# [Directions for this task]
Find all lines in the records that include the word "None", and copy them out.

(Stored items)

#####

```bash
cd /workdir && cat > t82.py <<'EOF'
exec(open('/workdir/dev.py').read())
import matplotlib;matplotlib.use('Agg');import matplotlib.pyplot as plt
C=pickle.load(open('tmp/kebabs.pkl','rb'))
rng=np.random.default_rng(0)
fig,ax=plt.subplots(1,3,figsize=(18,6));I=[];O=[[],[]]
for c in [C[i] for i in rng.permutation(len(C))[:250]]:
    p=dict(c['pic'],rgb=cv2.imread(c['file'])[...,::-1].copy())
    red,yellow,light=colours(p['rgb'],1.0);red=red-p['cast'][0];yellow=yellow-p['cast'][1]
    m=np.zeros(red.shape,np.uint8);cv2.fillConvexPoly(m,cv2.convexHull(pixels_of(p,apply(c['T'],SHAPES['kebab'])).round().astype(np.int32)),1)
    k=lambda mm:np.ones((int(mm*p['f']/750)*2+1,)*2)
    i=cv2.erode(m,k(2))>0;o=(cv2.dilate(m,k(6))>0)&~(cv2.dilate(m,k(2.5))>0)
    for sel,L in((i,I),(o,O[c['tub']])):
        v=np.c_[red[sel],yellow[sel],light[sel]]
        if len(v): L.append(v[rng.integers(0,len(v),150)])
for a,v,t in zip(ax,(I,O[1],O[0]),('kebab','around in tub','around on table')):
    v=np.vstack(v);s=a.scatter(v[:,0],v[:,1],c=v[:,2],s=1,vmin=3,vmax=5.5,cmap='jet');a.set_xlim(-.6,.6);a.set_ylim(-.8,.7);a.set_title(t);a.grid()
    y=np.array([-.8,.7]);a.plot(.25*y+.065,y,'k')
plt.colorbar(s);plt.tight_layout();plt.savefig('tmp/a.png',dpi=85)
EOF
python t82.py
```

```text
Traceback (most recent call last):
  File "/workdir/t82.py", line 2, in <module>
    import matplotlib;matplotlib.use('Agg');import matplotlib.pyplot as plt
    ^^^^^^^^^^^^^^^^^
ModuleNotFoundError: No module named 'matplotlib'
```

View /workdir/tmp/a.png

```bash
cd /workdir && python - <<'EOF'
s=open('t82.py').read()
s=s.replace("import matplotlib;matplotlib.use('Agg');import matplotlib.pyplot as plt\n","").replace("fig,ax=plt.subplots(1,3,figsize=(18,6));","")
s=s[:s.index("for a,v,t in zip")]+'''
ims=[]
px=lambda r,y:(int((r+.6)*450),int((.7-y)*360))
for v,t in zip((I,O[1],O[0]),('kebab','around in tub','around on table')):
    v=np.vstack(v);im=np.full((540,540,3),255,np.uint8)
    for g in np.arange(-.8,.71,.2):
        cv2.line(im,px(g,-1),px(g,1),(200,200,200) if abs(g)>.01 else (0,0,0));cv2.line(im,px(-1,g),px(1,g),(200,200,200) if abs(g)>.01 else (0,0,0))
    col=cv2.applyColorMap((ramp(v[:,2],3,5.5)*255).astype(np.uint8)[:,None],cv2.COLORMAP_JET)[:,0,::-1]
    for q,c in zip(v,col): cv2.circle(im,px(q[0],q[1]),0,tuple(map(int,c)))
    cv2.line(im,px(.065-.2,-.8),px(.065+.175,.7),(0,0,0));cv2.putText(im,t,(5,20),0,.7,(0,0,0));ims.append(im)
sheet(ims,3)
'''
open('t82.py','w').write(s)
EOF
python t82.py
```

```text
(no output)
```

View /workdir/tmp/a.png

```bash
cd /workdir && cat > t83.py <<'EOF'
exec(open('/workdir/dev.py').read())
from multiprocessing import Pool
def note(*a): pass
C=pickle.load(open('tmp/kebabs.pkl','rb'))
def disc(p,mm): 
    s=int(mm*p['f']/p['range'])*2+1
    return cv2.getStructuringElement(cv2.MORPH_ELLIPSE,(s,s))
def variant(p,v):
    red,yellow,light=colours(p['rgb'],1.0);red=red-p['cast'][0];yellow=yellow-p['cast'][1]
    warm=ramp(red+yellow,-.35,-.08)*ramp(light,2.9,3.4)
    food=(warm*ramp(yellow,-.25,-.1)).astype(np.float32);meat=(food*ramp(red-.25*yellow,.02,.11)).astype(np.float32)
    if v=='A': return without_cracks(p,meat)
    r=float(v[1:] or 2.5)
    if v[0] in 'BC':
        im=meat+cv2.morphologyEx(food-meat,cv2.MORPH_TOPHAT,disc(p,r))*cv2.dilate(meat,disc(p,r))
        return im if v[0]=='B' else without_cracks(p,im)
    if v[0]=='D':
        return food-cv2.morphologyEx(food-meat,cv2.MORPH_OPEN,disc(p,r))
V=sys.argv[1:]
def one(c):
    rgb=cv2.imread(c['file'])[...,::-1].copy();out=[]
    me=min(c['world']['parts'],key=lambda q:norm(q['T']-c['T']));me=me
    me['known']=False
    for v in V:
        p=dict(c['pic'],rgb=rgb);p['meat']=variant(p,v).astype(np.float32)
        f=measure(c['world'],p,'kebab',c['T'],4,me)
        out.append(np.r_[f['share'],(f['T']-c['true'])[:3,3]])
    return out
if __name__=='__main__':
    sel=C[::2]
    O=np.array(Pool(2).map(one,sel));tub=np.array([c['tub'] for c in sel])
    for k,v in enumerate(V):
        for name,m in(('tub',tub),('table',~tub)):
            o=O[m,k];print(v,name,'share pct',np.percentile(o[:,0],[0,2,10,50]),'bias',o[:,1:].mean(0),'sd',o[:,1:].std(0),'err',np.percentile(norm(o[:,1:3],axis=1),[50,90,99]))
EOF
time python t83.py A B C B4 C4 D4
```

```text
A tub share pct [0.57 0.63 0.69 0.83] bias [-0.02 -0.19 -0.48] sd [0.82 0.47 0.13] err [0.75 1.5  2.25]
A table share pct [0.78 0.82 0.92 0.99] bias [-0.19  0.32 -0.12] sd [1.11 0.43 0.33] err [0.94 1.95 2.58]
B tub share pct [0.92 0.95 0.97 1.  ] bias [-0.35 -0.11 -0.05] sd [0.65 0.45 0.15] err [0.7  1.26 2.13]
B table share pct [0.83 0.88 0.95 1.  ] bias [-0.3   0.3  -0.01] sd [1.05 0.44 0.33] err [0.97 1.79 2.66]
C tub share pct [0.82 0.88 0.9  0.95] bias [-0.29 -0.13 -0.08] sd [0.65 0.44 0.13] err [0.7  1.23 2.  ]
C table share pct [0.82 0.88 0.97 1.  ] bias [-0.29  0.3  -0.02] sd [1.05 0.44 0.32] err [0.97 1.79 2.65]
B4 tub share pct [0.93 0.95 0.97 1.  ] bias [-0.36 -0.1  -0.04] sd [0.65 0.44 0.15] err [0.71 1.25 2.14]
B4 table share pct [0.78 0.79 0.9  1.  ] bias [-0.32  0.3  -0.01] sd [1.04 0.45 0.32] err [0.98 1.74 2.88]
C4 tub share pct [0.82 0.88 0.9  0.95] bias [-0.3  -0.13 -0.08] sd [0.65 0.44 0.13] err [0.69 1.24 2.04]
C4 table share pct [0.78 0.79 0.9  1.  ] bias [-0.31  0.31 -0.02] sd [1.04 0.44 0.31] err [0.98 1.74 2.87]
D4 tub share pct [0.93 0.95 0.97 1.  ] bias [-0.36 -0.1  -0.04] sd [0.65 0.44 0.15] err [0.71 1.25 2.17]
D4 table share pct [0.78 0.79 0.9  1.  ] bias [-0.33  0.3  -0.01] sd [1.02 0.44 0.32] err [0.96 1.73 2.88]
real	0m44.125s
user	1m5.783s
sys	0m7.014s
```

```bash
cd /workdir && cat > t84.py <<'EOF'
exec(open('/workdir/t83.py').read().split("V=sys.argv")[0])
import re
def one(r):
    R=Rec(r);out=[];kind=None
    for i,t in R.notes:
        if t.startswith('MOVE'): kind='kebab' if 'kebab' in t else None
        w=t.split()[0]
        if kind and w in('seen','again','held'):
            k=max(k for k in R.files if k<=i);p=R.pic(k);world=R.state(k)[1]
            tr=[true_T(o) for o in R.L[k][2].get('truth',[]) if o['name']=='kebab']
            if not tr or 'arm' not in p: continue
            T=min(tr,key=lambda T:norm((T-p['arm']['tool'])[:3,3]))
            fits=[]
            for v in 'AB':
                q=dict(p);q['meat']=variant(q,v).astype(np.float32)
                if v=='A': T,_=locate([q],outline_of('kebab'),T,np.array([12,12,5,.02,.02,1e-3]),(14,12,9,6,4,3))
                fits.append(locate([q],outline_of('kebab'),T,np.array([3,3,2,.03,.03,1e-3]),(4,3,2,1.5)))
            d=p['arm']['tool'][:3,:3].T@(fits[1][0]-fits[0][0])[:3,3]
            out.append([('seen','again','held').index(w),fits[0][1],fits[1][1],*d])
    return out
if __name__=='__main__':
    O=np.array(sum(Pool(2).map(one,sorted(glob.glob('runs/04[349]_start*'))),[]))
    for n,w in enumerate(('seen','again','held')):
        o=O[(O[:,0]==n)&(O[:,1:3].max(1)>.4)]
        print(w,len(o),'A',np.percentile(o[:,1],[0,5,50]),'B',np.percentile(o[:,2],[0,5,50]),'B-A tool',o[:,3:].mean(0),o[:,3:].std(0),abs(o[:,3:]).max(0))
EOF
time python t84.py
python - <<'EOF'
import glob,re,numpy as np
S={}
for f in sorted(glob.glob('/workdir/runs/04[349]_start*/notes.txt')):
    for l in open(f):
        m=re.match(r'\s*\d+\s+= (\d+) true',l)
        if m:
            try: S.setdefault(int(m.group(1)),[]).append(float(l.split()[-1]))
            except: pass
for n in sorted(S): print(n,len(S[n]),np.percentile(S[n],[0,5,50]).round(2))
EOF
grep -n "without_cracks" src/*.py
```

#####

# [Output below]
    col=cv2.applyColorMap((ramp(v[:,2],3,5.5)*255).astype(np.uint8)[:,None],cv2.COLORMAP_JET)[:,0,::-1]
    R=Rec(r);out=[];kind=None
        if t.startswith('MOVE'): kind='kebab' if 'kebab' in t else None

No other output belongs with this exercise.